French Horn Rebellion take over South Florida

What happens when two brothers from Brooklyn, who grew up thinking the French horn and the bassoon were really cool, discover the joys of electronic music? Orchestra Geeks Gone Wild, that’s what! The French Horn Rebellion combines true musicianship with the whimsical, bouncy sounds of hipster dance bands such as Daft Punk and Hot Chip. And you’ve got two chances to catch them live in South Florida – at 10 p.m. Thursday, Sept. 13 at the Green Room in Fort Lauderdale, and 10 p.m. Friday, Sept. 14 at Grand Central in downtown Miami. (697 N. Miami Ave., Miami). FHR member David Perlick-Molinari talked to about what we can expect from the shows, the band’s roots and musical philosophy, and his personal experience producing the popular indie-rock band MGMT.
What’s a French Horn Rebellion show like?
It’s like a basement dance party. Hot, sweaty, really fun, and goes on as long as you want it to go on in your mind. The reason we started this group is these moments of freedom and fun.
You’re down here for two shows – will they be significantly different?
I don’t think so, but the Miami show will be a bit more dance-y and bangin’, and maybe a bit more light-hearted for Fort Lauderdale. But they’ll be very similar in terms of overall sensibility.
What inspired your name?
Actually it’s all about my brother, Robert. He was a French horn performance major in college, at Northwestern University, and I played the bassoon. And our mother made it seem like classical musicians were like rock stars, like highly regarded. And she would say things like, “You’ll be the next French horn stud!” [laughs]. The tone of the French horn is one of the most beautiful sounding tones in the orchestra – it’s so heroic and romantic and tender. So Robert was hooked, and he still is. And he went to school and said, “I’m gonna play the s— out of this thing.” The horn program at Northwestern is regarded as one of the best in the country and he was elated when he got in. But there just came a point where the reality of the world where we live in and this fantasy dream world that my mom kind of led us to believe, kind of collided. And Robert felt he couldn’t really express himself with this instrument, and with all the time and energy it took to master this archaic instrument – it takes a lifetime to really play it well.

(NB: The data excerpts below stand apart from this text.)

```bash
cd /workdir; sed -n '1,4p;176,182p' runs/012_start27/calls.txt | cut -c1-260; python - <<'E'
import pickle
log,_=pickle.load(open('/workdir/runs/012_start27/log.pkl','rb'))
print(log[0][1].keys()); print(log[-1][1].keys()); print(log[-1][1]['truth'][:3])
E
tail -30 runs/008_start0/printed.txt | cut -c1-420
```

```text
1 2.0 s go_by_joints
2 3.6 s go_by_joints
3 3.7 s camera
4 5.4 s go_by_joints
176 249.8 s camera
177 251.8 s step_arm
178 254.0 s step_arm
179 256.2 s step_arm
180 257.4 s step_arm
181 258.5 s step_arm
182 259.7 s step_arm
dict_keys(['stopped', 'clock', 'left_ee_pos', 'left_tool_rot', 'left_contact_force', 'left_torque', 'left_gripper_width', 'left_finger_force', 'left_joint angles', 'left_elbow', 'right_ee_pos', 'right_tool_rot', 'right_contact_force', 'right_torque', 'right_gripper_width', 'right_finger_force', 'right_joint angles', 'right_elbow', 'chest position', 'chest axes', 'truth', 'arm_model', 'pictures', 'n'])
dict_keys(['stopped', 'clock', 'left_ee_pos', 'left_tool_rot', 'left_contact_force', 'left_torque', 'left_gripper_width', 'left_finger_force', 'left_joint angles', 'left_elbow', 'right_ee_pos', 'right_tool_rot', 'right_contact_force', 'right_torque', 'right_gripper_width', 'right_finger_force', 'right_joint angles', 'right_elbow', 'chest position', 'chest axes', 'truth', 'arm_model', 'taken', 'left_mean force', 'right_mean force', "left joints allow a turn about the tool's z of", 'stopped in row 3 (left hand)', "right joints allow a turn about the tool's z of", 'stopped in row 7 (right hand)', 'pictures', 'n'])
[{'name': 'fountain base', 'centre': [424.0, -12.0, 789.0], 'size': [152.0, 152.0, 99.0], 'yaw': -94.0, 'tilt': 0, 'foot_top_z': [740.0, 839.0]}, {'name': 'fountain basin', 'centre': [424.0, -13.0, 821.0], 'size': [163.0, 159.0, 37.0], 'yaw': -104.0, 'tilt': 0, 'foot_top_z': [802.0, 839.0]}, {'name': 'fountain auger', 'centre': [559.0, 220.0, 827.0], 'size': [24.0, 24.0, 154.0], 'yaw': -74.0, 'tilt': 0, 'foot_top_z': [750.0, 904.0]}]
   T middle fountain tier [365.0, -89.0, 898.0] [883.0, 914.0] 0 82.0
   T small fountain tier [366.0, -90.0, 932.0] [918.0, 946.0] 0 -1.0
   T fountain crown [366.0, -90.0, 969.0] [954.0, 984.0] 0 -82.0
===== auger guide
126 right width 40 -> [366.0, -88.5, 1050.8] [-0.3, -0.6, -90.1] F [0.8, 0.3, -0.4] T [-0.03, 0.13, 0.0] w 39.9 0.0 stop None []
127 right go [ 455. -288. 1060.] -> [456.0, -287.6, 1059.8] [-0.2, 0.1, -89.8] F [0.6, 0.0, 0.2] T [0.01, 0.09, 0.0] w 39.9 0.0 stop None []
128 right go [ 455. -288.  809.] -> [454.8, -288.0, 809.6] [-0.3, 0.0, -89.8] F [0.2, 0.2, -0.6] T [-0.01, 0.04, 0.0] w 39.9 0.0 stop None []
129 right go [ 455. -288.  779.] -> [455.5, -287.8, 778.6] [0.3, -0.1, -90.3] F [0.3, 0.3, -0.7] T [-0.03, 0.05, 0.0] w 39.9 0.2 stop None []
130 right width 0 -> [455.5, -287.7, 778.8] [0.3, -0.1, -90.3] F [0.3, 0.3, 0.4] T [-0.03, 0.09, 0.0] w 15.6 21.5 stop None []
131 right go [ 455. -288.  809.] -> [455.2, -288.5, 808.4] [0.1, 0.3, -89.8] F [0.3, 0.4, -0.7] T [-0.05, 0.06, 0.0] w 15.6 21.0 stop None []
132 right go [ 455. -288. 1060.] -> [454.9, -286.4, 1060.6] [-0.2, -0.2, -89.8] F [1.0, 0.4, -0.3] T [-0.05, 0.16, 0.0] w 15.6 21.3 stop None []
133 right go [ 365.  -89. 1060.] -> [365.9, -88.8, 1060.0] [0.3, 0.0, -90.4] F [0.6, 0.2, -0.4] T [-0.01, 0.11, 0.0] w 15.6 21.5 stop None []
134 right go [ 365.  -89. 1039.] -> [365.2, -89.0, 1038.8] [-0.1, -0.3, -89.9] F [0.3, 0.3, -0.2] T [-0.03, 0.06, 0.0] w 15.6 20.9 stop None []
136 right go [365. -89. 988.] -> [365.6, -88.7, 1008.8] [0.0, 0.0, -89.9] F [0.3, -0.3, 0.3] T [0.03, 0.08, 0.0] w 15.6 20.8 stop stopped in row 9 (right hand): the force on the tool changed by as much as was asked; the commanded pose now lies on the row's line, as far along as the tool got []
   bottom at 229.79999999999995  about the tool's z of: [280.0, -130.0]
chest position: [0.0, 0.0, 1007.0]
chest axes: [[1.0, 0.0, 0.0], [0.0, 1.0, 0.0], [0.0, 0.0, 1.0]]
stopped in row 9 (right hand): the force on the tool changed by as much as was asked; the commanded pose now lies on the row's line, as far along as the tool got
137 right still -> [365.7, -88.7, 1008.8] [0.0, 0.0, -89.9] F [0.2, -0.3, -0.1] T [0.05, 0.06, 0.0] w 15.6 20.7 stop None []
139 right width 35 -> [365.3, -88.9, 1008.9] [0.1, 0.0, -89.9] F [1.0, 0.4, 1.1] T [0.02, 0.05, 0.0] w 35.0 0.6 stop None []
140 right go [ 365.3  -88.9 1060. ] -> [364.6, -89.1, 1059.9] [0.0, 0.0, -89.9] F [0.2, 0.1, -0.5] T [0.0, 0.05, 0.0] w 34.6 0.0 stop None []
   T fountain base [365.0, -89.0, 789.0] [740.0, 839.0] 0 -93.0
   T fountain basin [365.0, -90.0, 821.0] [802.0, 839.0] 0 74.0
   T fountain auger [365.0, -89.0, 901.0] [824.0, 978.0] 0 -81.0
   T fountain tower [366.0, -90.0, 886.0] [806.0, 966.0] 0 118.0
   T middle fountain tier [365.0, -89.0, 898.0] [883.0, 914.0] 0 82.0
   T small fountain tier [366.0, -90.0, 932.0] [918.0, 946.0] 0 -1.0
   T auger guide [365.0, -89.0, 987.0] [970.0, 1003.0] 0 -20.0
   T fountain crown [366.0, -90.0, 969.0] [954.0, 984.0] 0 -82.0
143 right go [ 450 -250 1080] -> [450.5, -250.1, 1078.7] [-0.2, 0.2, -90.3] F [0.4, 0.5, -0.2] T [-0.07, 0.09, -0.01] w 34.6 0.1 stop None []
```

So in the end, this is freedom. We’re gonna express ourselves the way we want to – I mean, we can be the French horn player, but we can also be the composer, the arranger, and whatever we want, and it’s just liberating.
But your sound is so far from traditional classical music. What happened?
How this translates into dance beats? I don’t know – this is just what came out. For me, I always loved dancing – when we were kids we used to just bop around, not that we’re any good.
How did you hook up with MGMT, and what was it like working with them?
Awesome. They were friends of friends, and I’ve always produced for other people or written for other people. My friend Will Griggs, whom I worked with at NYU, saw that my sensibilities were similar to MGMT, so he asked me. And at the time, it was just one of many projects, but it was pretty influential for me because what set them apart was that they didn’t put any elusive expectations on the creation process. They weren’t doing it for some kind of weird, mysterious goal, to be a pop star, for example. They were doing it because they were having fun, and that’s the same reason that I was doing it. And I’ve never met many people like that – all the people I’d met were like, “You can do this for me and I’ll be able to reach all these people and become a STAR!”
Did you have any influence on their song “Electric Feel”? Because that sounds like something you guys would do as well.
Yeah. It’s funny – we had recorded a version, and at that time it was called “Electric Eel.” And it was a great track, and we had been working on it, and then they got signed and whisked away to a different world, the major label world. But the things that we worked on influenced the final recording.
Did your sound – kind of a funky cross between Daft Punk, Hot Chip and Prince – happen naturally, or were you consciously going for it?
For me, the only way I can think about it logically is that we’re constantly taking in experiences every day, and sometimes one experience can affect you and it comes out in a very different way. And so, that must be where some of those influences come from, but I couldn’t pinpoint specifically to you. But it’s easier to see it from the outside, and I can definitely say Prince for sure, with a lot of his vocal utterances. But it depends on the song, too – some things feel better than other things, and we just roll with it.